THE Dhaka Water Supply and Sewerage Authority, which has continued to incur losses despite increases in water tariff for 15 times since 2009, when the Awami League assumed office to continue for consecutive tenures before its overthrow on August 5, and has struggled to improve the quality of supply water, has now run into a new problem. Two projects that the agency has completed — a sewage treatment plant at Daserkandi, built for Tk 36.7 billion, and a water treatment plant at Jashaldia in Munshiganj, built for Tk 34.82 billion, on loans taken out from Exim Bank of China on high interest rates and short maturity periods — have come to be nothing short of the proverbial albatross around DWASA’s neck. The sewage treatment plant remains idle as the agency fails to feed sewage into the plant from its surroundings, which include Gulshan and Baridhara, in the absence of a linking network. The water treatment plant cannot run to a fourth of its capacity to treat 450 million litres a day in the absence of a matching distribution network at the intake point in Old Town of Dhaka. Both the projects have become a liability for the agency, which is the reflection of poor planning of the agency and the failure of the Planning Commission.

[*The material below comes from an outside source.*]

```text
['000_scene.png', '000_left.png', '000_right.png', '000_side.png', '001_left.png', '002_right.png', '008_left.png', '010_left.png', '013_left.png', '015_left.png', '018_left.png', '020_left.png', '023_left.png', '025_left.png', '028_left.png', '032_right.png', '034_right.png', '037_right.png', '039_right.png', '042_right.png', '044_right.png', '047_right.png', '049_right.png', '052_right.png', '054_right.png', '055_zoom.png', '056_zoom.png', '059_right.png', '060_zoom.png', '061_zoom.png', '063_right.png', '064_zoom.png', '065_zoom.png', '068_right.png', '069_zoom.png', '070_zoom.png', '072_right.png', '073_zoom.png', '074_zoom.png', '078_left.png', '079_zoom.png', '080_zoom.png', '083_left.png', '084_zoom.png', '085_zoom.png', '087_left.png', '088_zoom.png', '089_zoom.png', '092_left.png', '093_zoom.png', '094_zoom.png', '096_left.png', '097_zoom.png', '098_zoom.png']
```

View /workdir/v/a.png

The five-year grace period for loan repayment for the sewage treatment plant would expire soon whilst the five-year grace period for loan repayment for the water treatment plant has already expired. The loan repayment liability for the Daserkandi project has, as agency officials say, reached Tk 32.23 billion and for the Jashaldia project Tk 30.23 billion as of June 2023. The two projects account for about 40 per cent of the Tk 149.82 billion in foreign loan liability of the agency as of June 2023 whilst 21 projects of the agency running on foreign loans, already implemented or being implemented mostly with World Bank and Asian Development Bank assistance, account for 60 per cent of the agency’s payment liability. The Institute for Inclusive Finance and Development executive director says that the terms and conditions of the Chinese loans were more stringent than those of World Bank and Asian Development Bank funds. The agency’s officials say that the Chinese construction company came in after the World Bank and the Asian Development Bank had declined to lend money for the ‘unviable’ projects in the second consecutive tenure of the Awami League in office. Experts believe that while the agency should take initiatives to make the treatment plants fully functional, the officials involved in corruption, flawed planning and project implementation should be held to account. Experts further believe that the government should aim at debt restructuring to check against risks of repayment default on the projects.
The government should, therefore, heed what experts have suggested at least to get over the situation that corruption, mismanagement and the waste of funds have plunged the agency in. An increased loan repayment liability and a growing operating cost forced the agency to incur Tk 5.84 billion in losses in the 2023 financial year.